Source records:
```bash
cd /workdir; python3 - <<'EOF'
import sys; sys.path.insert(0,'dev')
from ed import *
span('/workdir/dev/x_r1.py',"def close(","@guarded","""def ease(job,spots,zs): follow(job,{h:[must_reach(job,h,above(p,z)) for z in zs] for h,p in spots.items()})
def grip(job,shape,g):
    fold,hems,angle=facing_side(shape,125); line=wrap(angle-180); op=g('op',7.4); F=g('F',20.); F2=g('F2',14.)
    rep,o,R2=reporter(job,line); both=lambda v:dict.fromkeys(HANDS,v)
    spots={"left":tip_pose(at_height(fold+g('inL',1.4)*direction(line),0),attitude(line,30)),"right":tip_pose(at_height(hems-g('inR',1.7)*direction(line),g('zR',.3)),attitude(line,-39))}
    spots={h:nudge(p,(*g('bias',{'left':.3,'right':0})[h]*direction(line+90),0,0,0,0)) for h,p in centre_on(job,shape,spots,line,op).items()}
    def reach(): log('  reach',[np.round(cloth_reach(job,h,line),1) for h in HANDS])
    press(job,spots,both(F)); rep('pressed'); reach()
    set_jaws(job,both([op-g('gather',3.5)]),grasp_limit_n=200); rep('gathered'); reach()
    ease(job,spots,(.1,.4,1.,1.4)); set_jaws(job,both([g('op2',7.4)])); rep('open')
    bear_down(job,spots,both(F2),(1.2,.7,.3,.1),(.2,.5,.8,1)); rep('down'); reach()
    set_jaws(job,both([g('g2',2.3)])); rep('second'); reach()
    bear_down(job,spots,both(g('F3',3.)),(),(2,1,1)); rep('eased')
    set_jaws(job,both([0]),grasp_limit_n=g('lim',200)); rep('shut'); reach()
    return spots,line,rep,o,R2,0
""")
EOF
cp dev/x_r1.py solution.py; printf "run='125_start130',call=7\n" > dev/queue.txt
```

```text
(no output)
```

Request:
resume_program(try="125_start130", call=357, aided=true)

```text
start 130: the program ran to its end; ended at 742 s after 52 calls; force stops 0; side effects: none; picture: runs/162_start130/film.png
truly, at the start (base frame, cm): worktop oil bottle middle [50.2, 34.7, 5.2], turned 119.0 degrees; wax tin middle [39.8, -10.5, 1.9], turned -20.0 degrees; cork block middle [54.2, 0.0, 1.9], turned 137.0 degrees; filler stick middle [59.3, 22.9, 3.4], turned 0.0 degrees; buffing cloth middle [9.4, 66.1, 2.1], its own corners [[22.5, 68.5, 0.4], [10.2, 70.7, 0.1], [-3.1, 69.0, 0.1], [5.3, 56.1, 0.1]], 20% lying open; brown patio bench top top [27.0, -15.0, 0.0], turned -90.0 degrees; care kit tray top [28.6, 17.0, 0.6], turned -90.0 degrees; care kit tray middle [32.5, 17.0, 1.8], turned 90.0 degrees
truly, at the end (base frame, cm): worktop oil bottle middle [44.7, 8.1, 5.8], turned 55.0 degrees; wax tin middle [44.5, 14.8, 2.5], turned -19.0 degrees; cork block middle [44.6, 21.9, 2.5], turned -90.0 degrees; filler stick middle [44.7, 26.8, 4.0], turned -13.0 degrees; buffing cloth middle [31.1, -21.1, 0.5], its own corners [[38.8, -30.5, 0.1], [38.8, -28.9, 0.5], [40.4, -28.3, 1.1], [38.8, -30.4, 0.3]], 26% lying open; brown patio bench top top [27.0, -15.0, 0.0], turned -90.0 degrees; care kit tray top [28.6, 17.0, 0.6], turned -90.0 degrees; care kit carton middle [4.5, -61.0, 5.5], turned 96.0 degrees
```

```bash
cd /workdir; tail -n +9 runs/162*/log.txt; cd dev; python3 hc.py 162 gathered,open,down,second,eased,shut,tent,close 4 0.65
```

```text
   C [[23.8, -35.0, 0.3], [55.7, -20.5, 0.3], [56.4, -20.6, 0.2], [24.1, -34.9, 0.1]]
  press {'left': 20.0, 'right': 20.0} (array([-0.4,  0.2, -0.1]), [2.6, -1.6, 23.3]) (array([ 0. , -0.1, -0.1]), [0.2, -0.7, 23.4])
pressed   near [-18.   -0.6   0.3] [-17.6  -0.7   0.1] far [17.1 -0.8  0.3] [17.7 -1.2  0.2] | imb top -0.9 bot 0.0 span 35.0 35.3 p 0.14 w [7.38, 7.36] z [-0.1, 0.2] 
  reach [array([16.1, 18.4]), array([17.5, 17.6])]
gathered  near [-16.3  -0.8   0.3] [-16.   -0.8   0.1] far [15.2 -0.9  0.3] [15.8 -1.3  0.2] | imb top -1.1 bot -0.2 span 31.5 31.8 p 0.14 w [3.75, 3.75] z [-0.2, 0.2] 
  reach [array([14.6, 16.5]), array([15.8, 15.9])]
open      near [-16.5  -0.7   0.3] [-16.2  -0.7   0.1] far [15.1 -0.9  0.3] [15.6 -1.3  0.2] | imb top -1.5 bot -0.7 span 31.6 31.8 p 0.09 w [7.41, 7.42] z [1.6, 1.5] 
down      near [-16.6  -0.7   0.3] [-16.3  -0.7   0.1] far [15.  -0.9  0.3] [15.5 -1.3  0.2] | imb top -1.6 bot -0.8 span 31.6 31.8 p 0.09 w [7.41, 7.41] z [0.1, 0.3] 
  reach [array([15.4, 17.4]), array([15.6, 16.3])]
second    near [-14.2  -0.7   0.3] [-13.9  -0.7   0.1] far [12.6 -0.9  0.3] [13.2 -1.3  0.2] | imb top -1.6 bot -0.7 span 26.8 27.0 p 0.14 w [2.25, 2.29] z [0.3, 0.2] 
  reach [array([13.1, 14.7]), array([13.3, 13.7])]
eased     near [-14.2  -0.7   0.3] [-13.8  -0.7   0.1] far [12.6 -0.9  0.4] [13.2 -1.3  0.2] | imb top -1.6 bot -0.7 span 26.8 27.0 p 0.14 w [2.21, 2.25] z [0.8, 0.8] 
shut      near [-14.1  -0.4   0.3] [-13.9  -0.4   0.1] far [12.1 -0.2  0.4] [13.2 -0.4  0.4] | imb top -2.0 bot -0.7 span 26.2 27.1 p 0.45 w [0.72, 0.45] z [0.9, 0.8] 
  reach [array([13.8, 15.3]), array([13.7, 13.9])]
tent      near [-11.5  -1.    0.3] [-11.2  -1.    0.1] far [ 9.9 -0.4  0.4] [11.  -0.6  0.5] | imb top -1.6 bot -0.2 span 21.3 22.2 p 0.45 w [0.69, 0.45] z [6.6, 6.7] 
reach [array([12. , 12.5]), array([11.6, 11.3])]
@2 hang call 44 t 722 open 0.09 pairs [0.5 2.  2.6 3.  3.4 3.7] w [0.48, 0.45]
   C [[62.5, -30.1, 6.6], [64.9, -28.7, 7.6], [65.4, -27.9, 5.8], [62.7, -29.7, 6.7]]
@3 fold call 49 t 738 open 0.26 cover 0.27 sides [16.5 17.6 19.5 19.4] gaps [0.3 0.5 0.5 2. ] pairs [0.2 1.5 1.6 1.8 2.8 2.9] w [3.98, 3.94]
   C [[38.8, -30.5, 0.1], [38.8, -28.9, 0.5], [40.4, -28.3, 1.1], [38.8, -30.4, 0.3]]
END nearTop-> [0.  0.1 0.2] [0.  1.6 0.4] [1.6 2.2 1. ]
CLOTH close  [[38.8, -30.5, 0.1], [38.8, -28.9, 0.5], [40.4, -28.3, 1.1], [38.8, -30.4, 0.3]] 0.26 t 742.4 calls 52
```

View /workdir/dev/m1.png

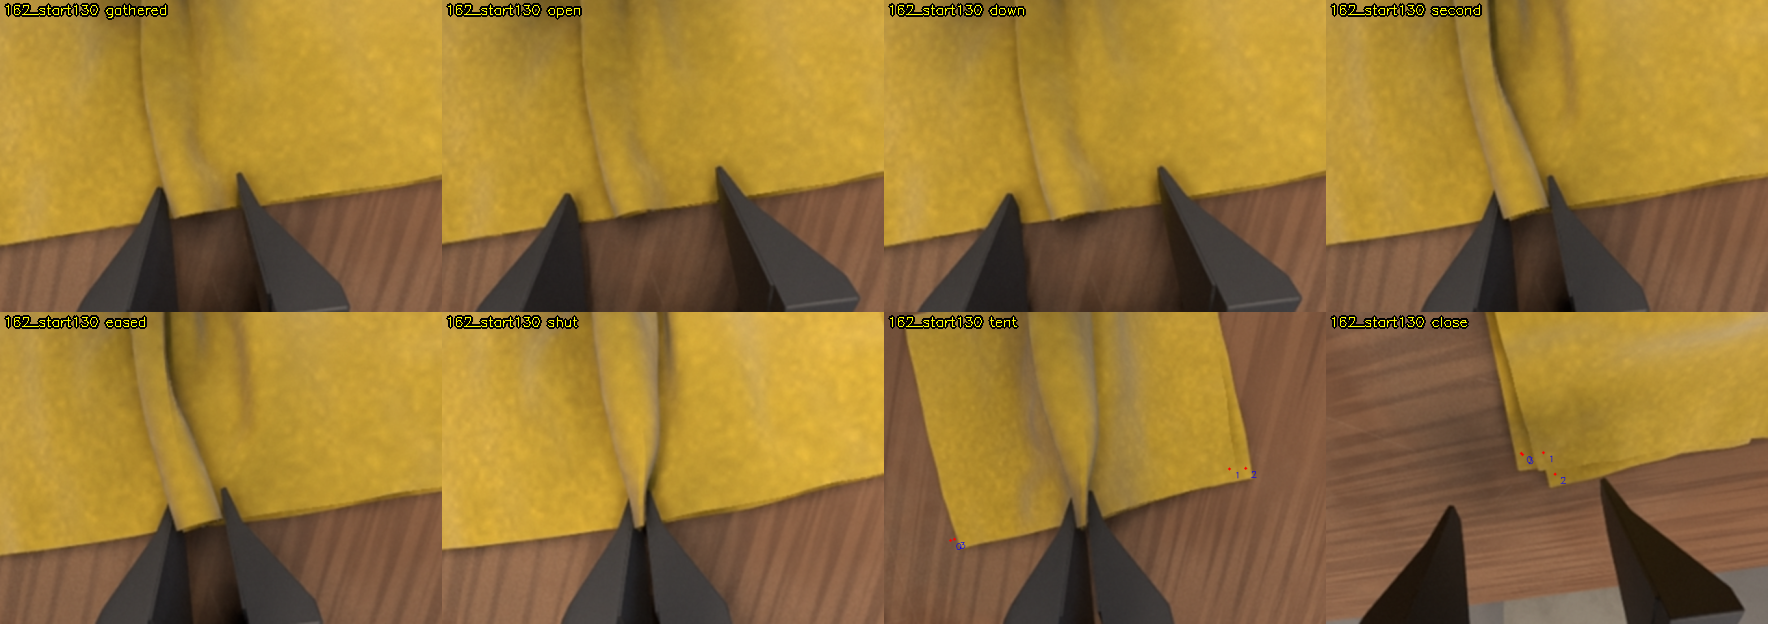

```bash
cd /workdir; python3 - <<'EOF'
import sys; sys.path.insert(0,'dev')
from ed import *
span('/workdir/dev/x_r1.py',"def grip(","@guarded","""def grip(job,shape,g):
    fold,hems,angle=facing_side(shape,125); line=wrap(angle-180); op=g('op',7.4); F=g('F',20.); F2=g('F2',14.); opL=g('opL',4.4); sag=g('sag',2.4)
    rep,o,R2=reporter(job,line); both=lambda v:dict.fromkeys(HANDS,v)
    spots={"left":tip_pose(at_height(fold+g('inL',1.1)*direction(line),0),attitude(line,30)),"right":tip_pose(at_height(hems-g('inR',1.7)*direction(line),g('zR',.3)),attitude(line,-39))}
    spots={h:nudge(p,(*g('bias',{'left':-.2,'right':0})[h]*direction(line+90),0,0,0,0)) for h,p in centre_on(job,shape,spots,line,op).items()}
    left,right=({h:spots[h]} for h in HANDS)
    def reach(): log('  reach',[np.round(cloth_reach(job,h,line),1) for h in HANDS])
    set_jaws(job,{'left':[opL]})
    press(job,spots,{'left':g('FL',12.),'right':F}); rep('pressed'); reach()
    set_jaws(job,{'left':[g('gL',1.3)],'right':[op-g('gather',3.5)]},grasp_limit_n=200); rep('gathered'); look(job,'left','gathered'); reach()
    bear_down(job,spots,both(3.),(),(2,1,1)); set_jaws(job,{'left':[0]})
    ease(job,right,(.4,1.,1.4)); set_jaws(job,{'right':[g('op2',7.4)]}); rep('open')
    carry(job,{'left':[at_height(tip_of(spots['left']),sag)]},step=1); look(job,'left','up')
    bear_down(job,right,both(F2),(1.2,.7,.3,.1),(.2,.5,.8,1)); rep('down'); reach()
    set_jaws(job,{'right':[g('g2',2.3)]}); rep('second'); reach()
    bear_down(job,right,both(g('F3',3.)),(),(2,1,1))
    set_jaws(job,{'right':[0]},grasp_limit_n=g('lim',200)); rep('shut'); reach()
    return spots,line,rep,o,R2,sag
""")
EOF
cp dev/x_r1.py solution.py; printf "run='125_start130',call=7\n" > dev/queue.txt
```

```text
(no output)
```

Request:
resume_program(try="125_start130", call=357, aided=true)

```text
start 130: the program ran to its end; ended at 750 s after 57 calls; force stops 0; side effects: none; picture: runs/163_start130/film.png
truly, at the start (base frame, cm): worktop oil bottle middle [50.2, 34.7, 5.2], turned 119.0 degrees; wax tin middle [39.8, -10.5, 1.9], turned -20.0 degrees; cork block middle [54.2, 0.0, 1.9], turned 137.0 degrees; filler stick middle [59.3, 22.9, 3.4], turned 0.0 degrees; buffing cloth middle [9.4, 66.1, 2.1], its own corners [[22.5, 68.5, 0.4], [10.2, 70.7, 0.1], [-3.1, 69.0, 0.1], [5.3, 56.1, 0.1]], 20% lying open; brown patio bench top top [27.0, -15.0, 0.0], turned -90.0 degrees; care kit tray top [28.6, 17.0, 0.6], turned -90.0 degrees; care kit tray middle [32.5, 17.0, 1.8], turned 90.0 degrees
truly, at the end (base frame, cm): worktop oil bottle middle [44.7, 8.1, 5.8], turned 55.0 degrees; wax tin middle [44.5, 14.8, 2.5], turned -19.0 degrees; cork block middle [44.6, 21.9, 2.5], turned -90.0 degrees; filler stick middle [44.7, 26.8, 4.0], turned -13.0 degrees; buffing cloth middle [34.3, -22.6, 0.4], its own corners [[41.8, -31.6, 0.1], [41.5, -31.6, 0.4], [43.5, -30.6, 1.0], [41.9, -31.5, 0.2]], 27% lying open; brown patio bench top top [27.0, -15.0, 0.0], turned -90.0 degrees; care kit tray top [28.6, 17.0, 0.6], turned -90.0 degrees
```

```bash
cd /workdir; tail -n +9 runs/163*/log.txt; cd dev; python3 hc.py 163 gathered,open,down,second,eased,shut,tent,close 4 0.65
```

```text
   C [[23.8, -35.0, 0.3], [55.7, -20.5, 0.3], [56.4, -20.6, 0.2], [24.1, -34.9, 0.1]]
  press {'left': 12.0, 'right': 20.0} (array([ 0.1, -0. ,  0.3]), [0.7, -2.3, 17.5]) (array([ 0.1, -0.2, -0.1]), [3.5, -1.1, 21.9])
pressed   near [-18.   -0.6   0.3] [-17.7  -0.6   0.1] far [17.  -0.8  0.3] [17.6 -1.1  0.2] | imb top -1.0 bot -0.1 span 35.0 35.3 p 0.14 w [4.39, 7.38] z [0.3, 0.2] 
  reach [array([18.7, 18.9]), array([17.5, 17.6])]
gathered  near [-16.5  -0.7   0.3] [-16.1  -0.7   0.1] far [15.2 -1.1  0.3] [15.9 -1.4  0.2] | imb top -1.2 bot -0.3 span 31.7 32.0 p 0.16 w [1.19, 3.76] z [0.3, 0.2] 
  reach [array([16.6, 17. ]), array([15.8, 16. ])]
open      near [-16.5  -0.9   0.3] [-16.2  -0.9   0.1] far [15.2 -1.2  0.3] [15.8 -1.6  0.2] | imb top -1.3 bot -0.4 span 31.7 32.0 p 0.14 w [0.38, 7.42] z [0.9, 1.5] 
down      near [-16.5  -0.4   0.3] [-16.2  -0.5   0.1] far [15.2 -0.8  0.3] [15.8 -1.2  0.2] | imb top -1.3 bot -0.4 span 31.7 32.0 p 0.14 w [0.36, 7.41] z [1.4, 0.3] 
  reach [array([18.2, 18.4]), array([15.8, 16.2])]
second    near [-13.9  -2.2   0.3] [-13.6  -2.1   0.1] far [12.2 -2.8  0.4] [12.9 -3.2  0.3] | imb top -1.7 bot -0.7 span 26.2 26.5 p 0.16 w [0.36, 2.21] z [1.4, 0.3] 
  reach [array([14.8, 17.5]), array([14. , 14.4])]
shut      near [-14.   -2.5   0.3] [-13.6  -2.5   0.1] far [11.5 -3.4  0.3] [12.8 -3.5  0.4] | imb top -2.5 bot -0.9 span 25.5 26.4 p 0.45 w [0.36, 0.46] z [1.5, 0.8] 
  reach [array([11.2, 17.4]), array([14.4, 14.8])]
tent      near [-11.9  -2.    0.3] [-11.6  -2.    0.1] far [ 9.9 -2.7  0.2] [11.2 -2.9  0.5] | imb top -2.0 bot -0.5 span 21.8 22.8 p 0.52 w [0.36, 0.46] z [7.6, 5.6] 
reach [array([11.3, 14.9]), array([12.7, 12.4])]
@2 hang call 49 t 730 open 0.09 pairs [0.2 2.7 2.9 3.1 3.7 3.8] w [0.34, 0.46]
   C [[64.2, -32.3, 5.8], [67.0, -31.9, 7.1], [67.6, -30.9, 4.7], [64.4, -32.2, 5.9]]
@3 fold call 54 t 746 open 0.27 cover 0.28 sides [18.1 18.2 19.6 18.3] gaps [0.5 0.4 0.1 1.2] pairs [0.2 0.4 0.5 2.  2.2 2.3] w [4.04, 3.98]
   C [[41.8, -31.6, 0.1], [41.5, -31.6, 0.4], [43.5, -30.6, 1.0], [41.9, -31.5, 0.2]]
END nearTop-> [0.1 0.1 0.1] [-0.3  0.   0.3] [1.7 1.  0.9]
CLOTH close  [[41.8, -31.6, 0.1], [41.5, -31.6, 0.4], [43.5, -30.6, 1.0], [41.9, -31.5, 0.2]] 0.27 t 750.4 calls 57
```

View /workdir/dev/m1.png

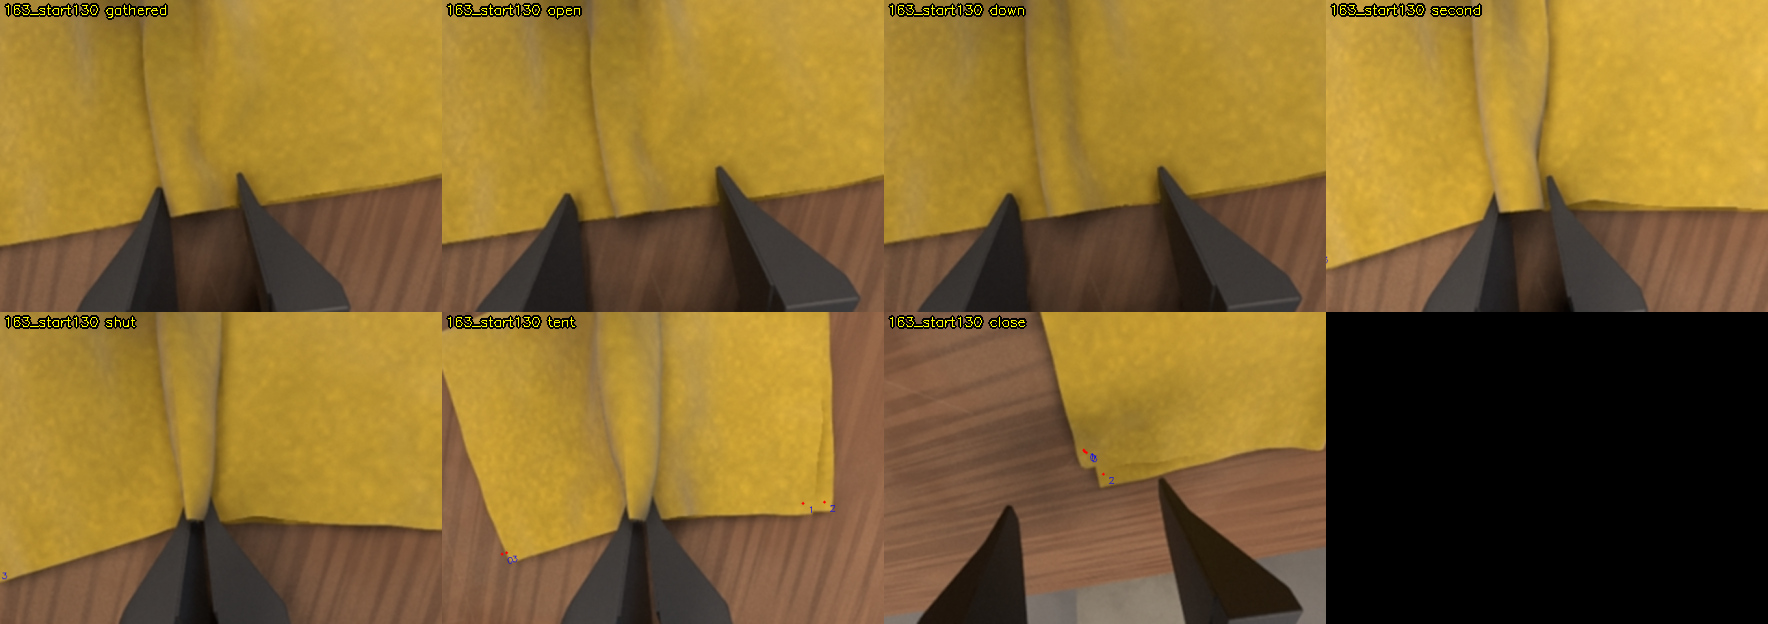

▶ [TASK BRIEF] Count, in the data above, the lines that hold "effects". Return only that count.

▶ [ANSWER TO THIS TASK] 2